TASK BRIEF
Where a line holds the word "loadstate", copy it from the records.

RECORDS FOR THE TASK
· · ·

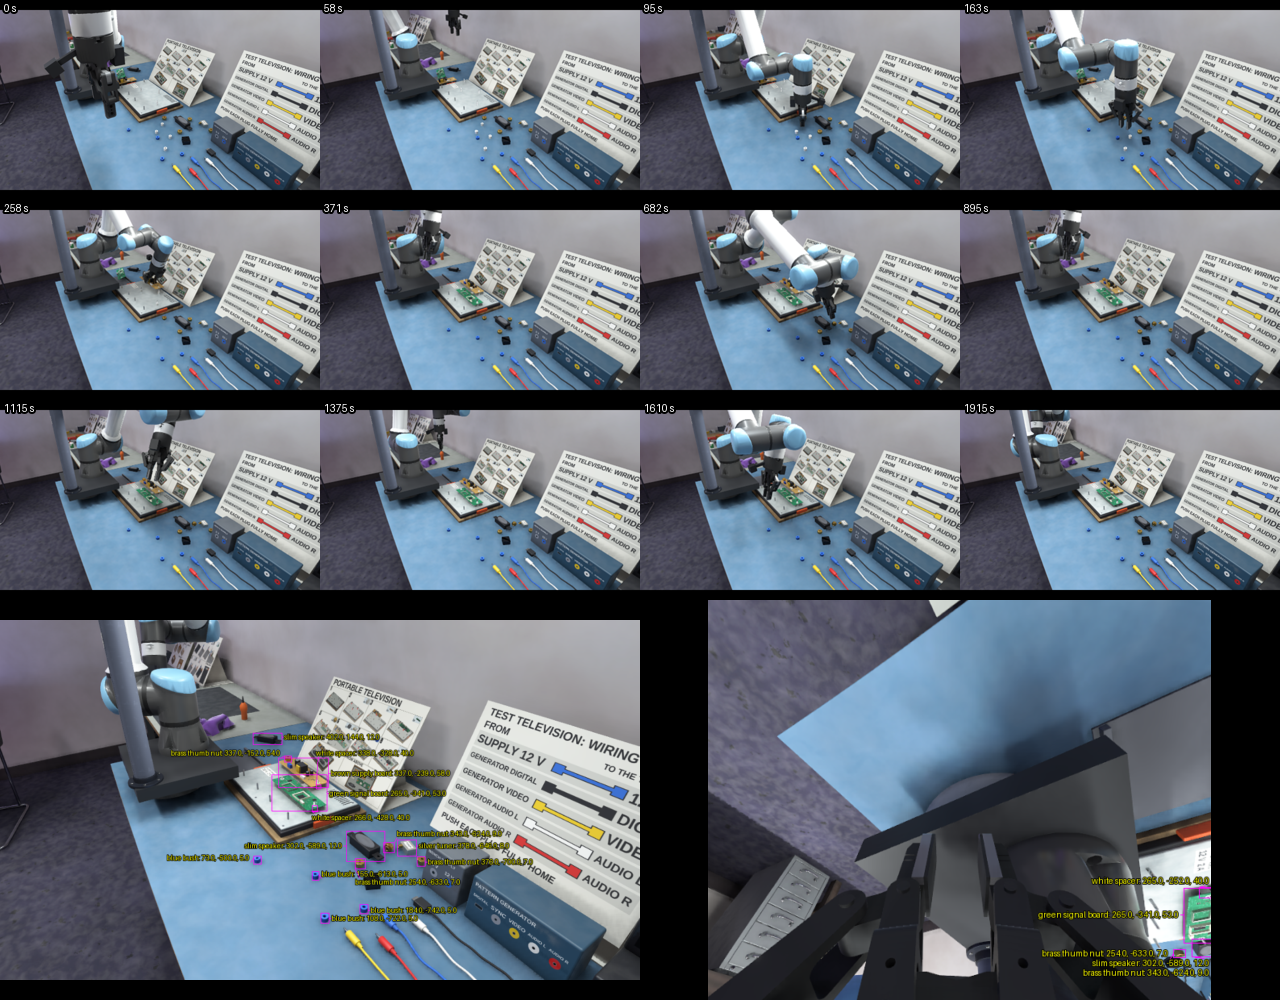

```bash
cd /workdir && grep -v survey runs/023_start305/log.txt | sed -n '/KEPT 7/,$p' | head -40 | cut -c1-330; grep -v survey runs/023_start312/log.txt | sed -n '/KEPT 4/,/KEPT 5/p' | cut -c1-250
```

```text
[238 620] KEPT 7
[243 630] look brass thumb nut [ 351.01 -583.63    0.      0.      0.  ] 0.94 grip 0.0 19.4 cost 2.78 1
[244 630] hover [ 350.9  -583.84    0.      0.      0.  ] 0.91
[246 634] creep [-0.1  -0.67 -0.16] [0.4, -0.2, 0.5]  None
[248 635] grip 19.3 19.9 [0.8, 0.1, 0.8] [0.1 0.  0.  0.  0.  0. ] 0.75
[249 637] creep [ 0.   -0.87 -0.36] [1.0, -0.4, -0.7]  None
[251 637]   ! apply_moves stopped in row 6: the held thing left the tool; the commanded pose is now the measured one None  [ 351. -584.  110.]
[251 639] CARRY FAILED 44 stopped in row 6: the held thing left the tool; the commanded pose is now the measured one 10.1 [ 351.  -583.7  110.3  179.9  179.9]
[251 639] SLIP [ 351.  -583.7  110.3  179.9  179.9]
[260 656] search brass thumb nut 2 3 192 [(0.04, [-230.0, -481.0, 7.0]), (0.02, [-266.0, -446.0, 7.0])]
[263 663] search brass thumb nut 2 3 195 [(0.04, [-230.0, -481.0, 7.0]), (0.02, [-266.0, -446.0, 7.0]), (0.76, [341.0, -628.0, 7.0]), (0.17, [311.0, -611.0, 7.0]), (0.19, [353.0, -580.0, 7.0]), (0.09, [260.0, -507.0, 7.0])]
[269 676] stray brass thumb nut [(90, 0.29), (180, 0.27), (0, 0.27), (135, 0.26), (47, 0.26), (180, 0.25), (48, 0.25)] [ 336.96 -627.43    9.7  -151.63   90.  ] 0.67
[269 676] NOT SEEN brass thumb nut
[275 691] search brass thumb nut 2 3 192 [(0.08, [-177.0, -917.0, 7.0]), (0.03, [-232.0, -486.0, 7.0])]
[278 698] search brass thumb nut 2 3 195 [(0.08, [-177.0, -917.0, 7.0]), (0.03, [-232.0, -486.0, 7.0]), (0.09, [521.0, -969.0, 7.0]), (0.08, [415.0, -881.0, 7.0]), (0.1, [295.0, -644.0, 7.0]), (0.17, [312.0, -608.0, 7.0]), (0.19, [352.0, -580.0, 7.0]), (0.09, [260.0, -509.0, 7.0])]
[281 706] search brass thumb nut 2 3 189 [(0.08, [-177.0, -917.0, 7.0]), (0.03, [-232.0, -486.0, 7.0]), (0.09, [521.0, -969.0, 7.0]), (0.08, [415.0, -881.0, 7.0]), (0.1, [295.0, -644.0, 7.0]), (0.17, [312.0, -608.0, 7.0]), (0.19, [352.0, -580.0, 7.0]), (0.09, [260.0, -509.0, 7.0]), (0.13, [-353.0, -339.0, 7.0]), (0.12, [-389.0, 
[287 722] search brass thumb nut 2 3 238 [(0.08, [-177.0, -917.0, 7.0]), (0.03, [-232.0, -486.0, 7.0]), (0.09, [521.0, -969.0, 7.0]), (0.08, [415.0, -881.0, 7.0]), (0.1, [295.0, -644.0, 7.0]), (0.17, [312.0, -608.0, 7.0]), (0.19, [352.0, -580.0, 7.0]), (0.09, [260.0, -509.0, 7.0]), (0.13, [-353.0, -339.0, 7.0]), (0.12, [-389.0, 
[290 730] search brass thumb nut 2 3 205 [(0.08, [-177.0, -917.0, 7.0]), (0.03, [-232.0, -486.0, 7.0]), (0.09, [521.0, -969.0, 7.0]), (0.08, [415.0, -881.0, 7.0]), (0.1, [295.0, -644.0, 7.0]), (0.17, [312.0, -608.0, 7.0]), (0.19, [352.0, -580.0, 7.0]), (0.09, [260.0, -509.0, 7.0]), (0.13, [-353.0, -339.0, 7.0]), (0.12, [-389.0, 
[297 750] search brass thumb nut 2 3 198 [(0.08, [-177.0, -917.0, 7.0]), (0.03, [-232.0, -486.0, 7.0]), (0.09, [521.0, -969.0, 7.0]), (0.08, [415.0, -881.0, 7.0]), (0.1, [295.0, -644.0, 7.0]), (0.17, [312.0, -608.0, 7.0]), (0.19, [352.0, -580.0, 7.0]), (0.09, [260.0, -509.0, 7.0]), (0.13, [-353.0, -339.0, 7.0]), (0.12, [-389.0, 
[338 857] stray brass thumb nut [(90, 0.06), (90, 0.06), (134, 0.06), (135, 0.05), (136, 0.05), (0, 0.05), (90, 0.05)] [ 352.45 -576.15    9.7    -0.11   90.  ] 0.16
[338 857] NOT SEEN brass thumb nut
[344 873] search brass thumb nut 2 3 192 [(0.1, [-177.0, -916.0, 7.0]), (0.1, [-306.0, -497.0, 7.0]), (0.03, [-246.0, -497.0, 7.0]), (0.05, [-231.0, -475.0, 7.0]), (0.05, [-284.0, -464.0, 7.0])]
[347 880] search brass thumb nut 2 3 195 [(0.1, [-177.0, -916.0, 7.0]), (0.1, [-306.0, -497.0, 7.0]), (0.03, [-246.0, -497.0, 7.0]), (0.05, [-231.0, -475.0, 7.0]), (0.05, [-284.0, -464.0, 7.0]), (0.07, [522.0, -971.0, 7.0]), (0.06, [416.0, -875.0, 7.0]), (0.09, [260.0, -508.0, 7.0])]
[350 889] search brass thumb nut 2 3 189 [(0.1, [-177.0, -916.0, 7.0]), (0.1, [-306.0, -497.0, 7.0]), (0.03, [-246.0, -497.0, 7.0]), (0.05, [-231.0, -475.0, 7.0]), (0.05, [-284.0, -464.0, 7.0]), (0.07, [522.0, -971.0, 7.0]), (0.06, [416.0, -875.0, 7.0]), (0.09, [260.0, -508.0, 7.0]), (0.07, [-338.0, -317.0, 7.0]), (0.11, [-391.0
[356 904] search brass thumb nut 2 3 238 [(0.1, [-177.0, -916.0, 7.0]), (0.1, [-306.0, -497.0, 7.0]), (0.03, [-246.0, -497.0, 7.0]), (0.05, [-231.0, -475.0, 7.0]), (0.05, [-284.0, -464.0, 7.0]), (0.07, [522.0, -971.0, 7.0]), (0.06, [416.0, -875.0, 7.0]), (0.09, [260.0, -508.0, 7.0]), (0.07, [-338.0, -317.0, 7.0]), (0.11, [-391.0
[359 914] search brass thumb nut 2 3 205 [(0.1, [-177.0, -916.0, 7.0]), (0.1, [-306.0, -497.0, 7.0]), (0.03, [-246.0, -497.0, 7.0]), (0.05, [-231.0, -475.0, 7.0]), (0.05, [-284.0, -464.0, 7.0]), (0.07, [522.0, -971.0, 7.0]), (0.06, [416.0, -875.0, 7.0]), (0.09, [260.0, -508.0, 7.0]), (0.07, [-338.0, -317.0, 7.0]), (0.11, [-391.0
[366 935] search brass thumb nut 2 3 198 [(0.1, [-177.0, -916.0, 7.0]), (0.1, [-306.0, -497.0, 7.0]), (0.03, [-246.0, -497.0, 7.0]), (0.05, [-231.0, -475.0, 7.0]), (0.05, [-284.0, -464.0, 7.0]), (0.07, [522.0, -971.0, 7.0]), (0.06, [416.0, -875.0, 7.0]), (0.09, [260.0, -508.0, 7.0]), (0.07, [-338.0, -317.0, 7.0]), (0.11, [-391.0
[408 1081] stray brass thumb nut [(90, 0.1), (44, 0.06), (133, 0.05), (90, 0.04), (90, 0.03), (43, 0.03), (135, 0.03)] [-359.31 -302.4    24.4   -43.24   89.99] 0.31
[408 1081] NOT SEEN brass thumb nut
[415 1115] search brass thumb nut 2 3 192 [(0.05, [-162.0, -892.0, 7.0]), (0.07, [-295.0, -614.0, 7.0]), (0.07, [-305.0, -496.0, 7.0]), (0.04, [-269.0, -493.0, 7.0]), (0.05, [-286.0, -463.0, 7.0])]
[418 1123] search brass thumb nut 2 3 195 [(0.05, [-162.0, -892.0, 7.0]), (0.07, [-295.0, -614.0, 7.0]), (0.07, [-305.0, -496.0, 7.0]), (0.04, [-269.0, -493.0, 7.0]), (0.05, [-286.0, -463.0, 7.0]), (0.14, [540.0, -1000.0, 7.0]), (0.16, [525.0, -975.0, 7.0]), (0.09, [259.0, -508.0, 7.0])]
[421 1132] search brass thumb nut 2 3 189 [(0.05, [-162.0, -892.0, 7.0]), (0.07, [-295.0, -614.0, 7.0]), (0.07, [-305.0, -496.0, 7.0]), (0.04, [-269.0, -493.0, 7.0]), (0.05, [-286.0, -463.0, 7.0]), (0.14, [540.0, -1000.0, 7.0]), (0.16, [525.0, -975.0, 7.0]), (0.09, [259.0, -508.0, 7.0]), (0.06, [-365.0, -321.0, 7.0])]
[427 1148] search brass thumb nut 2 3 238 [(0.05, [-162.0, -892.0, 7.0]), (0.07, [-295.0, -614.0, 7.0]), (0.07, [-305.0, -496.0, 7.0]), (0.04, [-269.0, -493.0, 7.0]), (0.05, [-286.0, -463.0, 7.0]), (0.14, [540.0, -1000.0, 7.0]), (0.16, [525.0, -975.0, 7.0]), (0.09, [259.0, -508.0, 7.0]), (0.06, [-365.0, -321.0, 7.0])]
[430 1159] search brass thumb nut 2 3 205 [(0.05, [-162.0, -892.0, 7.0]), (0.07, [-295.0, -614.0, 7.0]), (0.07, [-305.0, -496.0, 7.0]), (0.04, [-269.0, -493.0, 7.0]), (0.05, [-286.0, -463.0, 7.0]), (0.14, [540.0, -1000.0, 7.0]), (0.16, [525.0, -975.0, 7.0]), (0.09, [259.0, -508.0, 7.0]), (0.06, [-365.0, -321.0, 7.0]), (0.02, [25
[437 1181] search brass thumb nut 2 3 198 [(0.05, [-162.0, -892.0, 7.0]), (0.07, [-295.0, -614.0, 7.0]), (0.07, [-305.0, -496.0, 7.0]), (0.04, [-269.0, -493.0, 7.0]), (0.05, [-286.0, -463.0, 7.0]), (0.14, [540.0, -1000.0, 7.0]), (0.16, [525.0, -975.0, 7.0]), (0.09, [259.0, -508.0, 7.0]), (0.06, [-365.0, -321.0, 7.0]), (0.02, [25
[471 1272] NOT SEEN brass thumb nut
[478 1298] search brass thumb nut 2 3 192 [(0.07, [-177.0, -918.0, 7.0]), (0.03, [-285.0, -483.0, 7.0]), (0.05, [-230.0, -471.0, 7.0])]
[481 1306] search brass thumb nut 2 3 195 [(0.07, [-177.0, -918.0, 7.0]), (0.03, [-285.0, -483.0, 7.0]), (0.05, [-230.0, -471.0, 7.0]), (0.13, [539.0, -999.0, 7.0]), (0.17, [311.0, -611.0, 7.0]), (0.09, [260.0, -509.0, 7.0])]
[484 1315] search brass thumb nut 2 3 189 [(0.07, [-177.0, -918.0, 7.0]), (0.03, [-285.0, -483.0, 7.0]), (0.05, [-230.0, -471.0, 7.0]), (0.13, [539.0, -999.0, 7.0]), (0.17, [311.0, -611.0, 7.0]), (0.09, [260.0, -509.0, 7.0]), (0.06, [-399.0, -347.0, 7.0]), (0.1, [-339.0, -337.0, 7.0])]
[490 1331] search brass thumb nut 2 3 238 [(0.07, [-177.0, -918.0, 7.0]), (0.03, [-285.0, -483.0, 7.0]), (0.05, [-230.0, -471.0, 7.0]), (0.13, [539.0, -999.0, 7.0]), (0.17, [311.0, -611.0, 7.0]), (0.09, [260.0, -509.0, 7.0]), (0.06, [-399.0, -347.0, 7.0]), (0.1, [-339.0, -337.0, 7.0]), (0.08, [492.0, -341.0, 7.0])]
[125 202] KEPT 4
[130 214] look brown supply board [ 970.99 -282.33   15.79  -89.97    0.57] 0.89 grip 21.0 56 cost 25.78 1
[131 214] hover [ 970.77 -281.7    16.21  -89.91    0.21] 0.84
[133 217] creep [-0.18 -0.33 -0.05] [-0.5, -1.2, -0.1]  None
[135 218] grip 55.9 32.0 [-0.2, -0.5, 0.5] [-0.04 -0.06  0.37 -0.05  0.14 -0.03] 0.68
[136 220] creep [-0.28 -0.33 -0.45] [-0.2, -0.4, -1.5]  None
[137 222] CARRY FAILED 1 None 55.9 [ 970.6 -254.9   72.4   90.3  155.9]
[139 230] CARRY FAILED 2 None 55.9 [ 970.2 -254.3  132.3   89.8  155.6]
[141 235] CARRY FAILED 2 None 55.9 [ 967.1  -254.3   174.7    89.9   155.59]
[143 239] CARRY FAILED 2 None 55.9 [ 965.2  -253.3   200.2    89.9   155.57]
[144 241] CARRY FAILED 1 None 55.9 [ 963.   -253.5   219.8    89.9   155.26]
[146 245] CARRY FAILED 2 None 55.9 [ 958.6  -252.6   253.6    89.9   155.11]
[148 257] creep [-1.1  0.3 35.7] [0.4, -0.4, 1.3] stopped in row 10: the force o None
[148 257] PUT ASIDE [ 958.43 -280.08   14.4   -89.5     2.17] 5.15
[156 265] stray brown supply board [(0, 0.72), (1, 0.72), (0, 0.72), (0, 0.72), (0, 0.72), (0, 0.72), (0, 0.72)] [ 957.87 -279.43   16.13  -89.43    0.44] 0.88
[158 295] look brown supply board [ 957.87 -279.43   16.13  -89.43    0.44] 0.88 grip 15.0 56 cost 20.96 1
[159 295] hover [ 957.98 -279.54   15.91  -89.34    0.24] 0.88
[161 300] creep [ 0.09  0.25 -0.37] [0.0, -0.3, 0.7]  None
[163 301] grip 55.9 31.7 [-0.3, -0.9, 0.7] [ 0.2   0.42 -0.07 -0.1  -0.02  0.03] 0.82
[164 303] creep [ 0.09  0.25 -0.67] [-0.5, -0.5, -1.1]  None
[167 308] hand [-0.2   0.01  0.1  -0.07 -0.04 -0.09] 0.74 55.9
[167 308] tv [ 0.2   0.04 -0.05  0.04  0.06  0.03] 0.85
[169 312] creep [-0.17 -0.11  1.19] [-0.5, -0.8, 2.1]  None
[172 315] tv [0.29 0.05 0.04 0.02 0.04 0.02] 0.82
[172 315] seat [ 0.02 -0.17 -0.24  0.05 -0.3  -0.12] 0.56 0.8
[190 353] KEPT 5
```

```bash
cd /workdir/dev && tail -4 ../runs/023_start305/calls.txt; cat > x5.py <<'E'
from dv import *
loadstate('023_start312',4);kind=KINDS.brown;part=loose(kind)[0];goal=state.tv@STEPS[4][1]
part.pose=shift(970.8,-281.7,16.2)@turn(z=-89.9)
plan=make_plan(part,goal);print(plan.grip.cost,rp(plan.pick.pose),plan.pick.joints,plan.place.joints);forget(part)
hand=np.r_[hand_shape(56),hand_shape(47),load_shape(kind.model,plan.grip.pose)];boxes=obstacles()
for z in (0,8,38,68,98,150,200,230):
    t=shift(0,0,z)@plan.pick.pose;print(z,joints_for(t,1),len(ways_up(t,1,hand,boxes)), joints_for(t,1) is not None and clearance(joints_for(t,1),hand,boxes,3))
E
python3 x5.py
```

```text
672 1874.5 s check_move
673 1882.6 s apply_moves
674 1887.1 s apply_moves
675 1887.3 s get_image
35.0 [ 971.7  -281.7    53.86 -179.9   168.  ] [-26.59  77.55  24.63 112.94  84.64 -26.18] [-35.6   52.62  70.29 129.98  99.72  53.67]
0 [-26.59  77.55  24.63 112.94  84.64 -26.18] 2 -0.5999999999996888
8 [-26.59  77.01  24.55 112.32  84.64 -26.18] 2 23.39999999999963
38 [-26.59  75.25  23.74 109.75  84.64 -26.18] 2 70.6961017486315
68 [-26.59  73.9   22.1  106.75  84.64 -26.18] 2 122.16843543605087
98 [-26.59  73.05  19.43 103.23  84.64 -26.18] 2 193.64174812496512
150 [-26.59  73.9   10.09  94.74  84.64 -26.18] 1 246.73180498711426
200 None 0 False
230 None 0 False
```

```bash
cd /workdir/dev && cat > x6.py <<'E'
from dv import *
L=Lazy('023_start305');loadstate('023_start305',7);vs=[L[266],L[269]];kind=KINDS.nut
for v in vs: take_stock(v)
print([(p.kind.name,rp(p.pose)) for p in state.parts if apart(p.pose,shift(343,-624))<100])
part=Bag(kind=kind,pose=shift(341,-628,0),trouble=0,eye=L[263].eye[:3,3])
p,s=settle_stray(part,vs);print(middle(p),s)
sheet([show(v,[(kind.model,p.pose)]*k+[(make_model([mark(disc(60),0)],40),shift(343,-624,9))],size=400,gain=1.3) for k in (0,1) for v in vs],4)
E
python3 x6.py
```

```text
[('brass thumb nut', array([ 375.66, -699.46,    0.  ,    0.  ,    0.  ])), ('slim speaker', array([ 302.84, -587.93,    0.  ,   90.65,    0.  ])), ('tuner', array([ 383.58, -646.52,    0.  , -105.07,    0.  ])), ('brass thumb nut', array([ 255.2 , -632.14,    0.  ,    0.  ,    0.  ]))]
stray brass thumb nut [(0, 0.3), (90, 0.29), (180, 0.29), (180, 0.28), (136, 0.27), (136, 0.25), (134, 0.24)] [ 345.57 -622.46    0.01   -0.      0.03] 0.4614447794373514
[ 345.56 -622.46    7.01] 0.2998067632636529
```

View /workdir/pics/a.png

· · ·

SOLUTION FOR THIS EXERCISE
loadstate('023_start312',4);kind=KINDS.brown;part=loose(kind)[0];goal=state.tv@STEPS[4][1]
L=Lazy('023_start305');loadstate('023_start305',7);vs=[L[266],L[269]];kind=KINDS.nut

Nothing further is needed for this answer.